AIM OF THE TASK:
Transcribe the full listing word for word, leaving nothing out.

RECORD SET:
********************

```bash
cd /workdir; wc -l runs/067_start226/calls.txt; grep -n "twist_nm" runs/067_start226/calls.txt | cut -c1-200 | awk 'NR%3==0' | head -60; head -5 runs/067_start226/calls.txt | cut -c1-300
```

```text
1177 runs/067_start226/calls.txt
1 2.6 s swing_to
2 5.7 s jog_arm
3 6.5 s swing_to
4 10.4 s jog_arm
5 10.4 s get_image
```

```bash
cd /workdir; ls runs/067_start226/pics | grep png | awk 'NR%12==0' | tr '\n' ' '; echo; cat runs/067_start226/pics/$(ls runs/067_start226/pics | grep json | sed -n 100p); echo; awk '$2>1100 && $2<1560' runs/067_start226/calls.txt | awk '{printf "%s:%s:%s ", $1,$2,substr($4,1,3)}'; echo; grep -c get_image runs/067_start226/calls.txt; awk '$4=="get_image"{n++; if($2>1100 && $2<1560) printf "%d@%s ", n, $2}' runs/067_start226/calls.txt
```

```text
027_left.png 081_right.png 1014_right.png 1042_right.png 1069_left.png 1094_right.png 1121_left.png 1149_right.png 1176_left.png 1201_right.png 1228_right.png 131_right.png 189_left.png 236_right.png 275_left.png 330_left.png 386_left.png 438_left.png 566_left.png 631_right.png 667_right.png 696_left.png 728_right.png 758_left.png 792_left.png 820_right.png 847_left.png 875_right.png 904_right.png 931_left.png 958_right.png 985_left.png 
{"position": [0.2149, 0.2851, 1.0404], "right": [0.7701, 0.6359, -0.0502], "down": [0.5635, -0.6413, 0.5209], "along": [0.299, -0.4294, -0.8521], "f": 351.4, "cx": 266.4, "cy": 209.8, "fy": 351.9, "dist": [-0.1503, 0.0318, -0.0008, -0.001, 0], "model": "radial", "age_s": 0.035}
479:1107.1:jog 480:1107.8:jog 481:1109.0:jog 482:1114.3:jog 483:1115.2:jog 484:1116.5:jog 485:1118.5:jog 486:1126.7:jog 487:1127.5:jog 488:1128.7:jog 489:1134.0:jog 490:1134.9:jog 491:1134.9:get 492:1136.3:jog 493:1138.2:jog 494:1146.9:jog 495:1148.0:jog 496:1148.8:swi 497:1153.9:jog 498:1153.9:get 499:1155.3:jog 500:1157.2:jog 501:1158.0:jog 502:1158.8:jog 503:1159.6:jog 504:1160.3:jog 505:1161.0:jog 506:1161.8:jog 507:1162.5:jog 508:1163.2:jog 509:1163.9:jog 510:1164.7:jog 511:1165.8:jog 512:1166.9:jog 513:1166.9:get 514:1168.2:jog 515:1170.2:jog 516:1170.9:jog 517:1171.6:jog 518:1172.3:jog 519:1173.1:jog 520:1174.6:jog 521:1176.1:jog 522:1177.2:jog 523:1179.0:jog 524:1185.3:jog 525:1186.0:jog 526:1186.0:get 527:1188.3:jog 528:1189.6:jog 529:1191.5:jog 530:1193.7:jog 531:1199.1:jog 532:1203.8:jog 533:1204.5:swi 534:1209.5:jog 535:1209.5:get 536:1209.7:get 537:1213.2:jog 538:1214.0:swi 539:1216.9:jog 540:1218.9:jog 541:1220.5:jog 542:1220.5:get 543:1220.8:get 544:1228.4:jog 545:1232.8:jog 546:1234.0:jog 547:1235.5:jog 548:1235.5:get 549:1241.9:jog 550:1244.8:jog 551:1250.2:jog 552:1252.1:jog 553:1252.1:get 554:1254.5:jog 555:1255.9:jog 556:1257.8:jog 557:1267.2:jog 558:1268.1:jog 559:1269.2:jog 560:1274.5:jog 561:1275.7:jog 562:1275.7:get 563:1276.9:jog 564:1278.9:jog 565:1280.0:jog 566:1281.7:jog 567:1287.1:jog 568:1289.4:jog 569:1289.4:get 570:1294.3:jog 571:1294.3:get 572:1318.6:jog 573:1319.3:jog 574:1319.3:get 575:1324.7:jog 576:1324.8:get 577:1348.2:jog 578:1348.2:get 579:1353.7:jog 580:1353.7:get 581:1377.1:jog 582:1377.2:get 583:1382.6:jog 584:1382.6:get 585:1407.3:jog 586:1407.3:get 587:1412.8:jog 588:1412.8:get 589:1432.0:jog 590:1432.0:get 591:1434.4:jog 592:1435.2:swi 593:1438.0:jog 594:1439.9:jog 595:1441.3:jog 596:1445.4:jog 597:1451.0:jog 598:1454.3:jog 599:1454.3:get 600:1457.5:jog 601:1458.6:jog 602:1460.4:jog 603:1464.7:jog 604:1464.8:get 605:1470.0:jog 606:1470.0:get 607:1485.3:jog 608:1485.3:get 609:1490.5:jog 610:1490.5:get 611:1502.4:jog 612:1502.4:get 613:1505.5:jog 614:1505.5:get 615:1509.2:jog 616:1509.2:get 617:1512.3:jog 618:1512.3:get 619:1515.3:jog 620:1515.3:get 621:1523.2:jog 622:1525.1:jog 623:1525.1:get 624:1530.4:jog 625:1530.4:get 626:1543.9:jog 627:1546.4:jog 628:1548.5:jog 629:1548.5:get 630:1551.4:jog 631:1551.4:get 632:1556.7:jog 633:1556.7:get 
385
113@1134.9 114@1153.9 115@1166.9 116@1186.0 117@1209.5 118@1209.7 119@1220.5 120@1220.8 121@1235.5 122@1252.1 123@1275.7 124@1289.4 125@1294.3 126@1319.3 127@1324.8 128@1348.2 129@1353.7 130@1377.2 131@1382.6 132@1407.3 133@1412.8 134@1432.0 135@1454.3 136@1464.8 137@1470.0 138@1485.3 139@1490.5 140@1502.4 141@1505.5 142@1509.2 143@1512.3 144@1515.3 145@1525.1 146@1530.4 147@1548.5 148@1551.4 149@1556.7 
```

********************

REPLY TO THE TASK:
```bash
cd /workdir; wc -l runs/067_start226/calls.txt; grep -n "twist_nm" runs/067_start226/calls.txt | cut -c1-200 | awk 'NR%3==0' | head -60; head -5 runs/067_start226/calls.txt | cut -c1-300
```

```text
1177 runs/067_start226/calls.txt
1 2.6 s swing_to
2 5.7 s jog_arm
3 6.5 s swing_to
4 10.4 s jog_arm
5 10.4 s get_image
```

```bash
cd /workdir; ls runs/067_start226/pics | grep png | awk 'NR%12==0' | tr '\n' ' '; echo; cat runs/067_start226/pics/$(ls runs/067_start226/pics | grep json | sed -n 100p); echo; awk '$2>1100 && $2<1560' runs/067_start226/calls.txt | awk '{printf "%s:%s:%s ", $1,$2,substr($4,1,3)}'; echo; grep -c get_image runs/067_start226/calls.txt; awk '$4=="get_image"{n++; if($2>1100 && $2<1560) printf "%d@%s ", n, $2}' runs/067_start226/calls.txt
```

```text
027_left.png 081_right.png 1014_right.png 1042_right.png 1069_left.png 1094_right.png 1121_left.png 1149_right.png 1176_left.png 1201_right.png 1228_right.png 131_right.png 189_left.png 236_right.png 275_left.png 330_left.png 386_left.png 438_left.png 566_left.png 631_right.png 667_right.png 696_left.png 728_right.png 758_left.png 792_left.png 820_right.png 847_left.png 875_right.png 904_right.png 931_left.png 958_right.png 985_left.png 
{"position": [0.2149, 0.2851, 1.0404], "right": [0.7701, 0.6359, -0.0502], "down": [0.5635, -0.6413, 0.5209], "along": [0.299, -0.4294, -0.8521], "f": 351.4, "cx": 266.4, "cy": 209.8, "fy": 351.9, "dist": [-0.1503, 0.0318, -0.0008, -0.001, 0], "model": "radial", "age_s": 0.035}
479:1107.1:jog 480:1107.8:jog 481:1109.0:jog 482:1114.3:jog 483:1115.2:jog 484:1116.5:jog 485:1118.5:jog 486:1126.7:jog 487:1127.5:jog 488:1128.7:jog 489:1134.0:jog 490:1134.9:jog 491:1134.9:get 492:1136.3:jog 493:1138.2:jog 494:1146.9:jog 495:1148.0:jog 496:1148.8:swi 497:1153.9:jog 498:1153.9:get 499:1155.3:jog 500:1157.2:jog 501:1158.0:jog 502:1158.8:jog 503:1159.6:jog 504:1160.3:jog 505:1161.0:jog 506:1161.8:jog 507:1162.5:jog 508:1163.2:jog 509:1163.9:jog 510:1164.7:jog 511:1165.8:jog 512:1166.9:jog 513:1166.9:get 514:1168.2:jog 515:1170.2:jog 516:1170.9:jog 517:1171.6:jog 518:1172.3:jog 519:1173.1:jog 520:1174.6:jog 521:1176.1:jog 522:1177.2:jog 523:1179.0:jog 524:1185.3:jog 525:1186.0:jog 526:1186.0:get 527:1188.3:jog 528:1189.6:jog 529:1191.5:jog 530:1193.7:jog 531:1199.1:jog 532:1203.8:jog 533:1204.5:swi 534:1209.5:jog 535:1209.5:get 536:1209.7:get 537:1213.2:jog 538:1214.0:swi 539:1216.9:jog 540:1218.9:jog 541:1220.5:jog 542:1220.5:get 543:1220.8:get 544:1228.4:jog 545:1232.8:jog 546:1234.0:jog 547:1235.5:jog 548:1235.5:get 549:1241.9:jog 550:1244.8:jog 551:1250.2:jog 552:1252.1:jog 553:1252.1:get 554:1254.5:jog 555:1255.9:jog 556:1257.8:jog 557:1267.2:jog 558:1268.1:jog 559:1269.2:jog 560:1274.5:jog 561:1275.7:jog 562:1275.7:get 563:1276.9:jog 564:1278.9:jog 565:1280.0:jog 566:1281.7:jog 567:1287.1:jog 568:1289.4:jog 569:1289.4:get 570:1294.3:jog 571:1294.3:get 572:1318.6:jog 573:1319.3:jog 574:1319.3:get 575:1324.7:jog 576:1324.8:get 577:1348.2:jog 578:1348.2:get 579:1353.7:jog 580:1353.7:get 581:1377.1:jog 582:1377.2:get 583:1382.6:jog 584:1382.6:get 585:1407.3:jog 586:1407.3:get 587:1412.8:jog 588:1412.8:get 589:1432.0:jog 590:1432.0:get 591:1434.4:jog 592:1435.2:swi 593:1438.0:jog 594:1439.9:jog 595:1441.3:jog 596:1445.4:jog 597:1451.0:jog 598:1454.3:jog 599:1454.3:get 600:1457.5:jog 601:1458.6:jog 602:1460.4:jog 603:1464.7:jog 604:1464.8:get 605:1470.0:jog 606:1470.0:get 607:1485.3:jog 608:1485.3:get 609:1490.5:jog 610:1490.5:get 611:1502.4:jog 612:1502.4:get 613:1505.5:jog 614:1505.5:get 615:1509.2:jog 616:1509.2:get 617:1512.3:jog 618:1512.3:get 619:1515.3:jog 620:1515.3:get 621:1523.2:jog 622:1525.1:jog 623:1525.1:get 624:1530.4:jog 625:1530.4:get 626:1543.9:jog 627:1546.4:jog 628:1548.5:jog 629:1548.5:get 630:1551.4:jog 631:1551.4:get 632:1556.7:jog 633:1556.7:get 
385
113@1134.9 114@1153.9 115@1166.9 116@1186.0 117@1209.5 118@1209.7 119@1220.5 120@1220.8 121@1235.5 122@1252.1 123@1275.7 124@1289.4 125@1294.3 126@1319.3 127@1324.8 128@1348.2 129@1353.7 130@1377.2 131@1382.6 132@1407.3 133@1412.8 134@1432.0 135@1454.3 136@1464.8 137@1470.0 138@1485.3 139@1490.5 140@1502.4 141@1505.5 142@1509.2 143@1512.3 144@1515.3 145@1525.1 146@1530.4 147@1548.5 148@1551.4 149@1556.7 
```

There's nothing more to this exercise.